O ministro Alexandre de Moraes, do Supremo Tribunal Federal, determinou a manutenção da prisão preventiva do deputado estadual Thiago Rangel (Avante) e de outros seis investigados na quarta fase da Operação Unha e Carne. Na mesma decisão, Moraes afastou a possibilidade de aplicação do artigo 102 da Constituição do Estado do Rio de Janeiro, que permite à Assembleia Legislativa decidir sobre a soltura de seus integrantes, argumentando que a prerrogativa não pode servir de escudo para organizações criminosas.
A medida se antecipa a episódios recentes no Rio: em 8 de dezembro a Alerj revogou a prisão do ex‑presidente Rodrigo Bacellar por votação da assembleia, e Bacellar voltou a ser preso em 27 de março em novo mandado expedido por Moraes. Antes, o caso envolvendo Thiego Raimundo dos Santos Silva, o 'TH Joias', já havia sido o primeiro capítulo da operação que investiga ligação entre parlamentares e lavagem de dinheiro do crime organizado.

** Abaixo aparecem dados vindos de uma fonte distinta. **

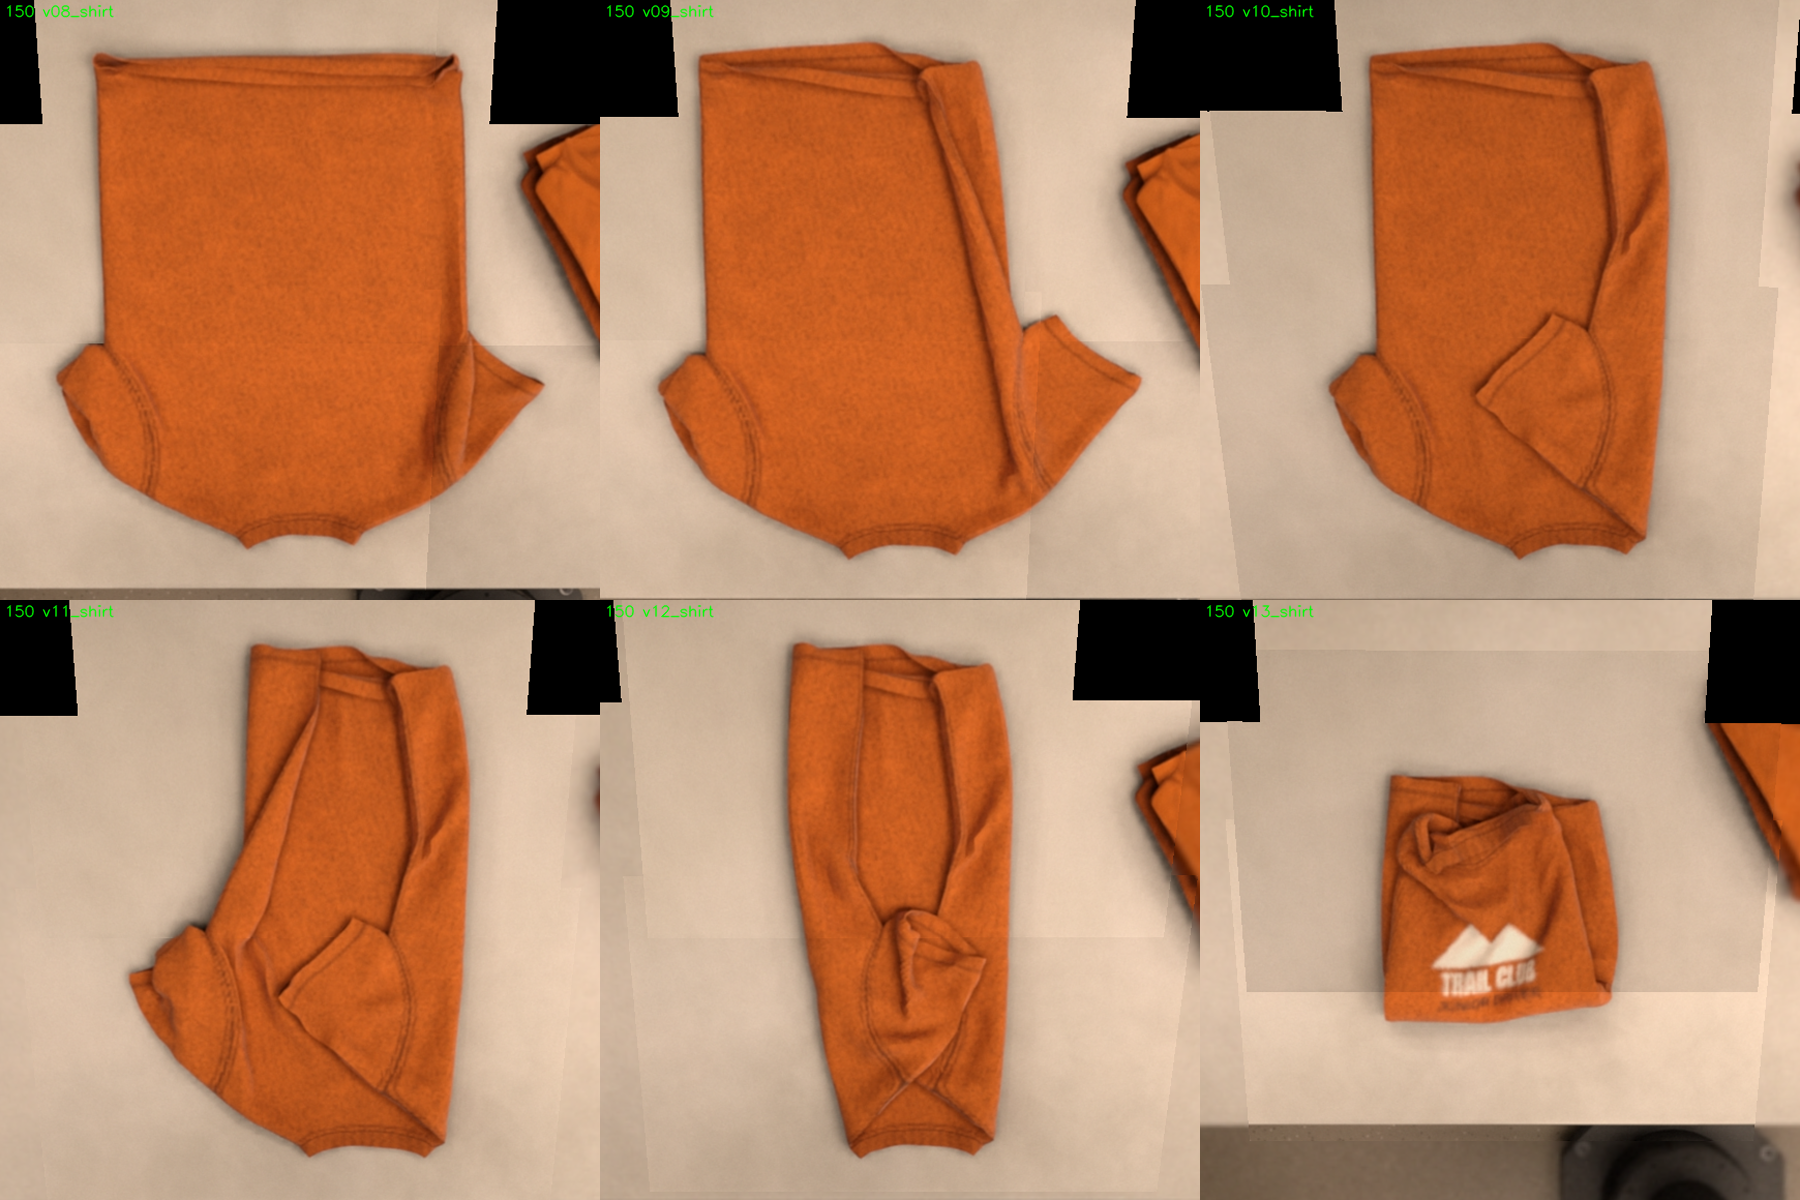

Na decisão, o ministro aponta uma 'degeneração institucional' no uso da imunidade parlamentar: em 13 prisões de deputados estaduais por crimes sem relação com o mandato, 12 tiveram a detenção afastada pelas assembleias. Moraes conclui que o quadro favorece impunidade e estimula candidaturas de fachada por membros de facções, pedindo que a Primeira Turma do STF, sob o comando do ministro Flávio Dino, reavalie e referende o entendimento em sessão virtual.
Além do impacto jurídico, a decisão tem custo político claro: encurta a margem de manobra das assembleias estaduais para proteger deputados investigados e eleva a pressão sobre partidos e lideranças que toleram ou se beneficiam de alianças com figuras com histórico criminal. Para o sistema de Justiça, abre caminho a um endurecimento contra usos corporativos da imunidade; para a política fluminense, amplia a crise de confiança em instituições que, na visão do STF, vêm atuando como freios à responsabilização.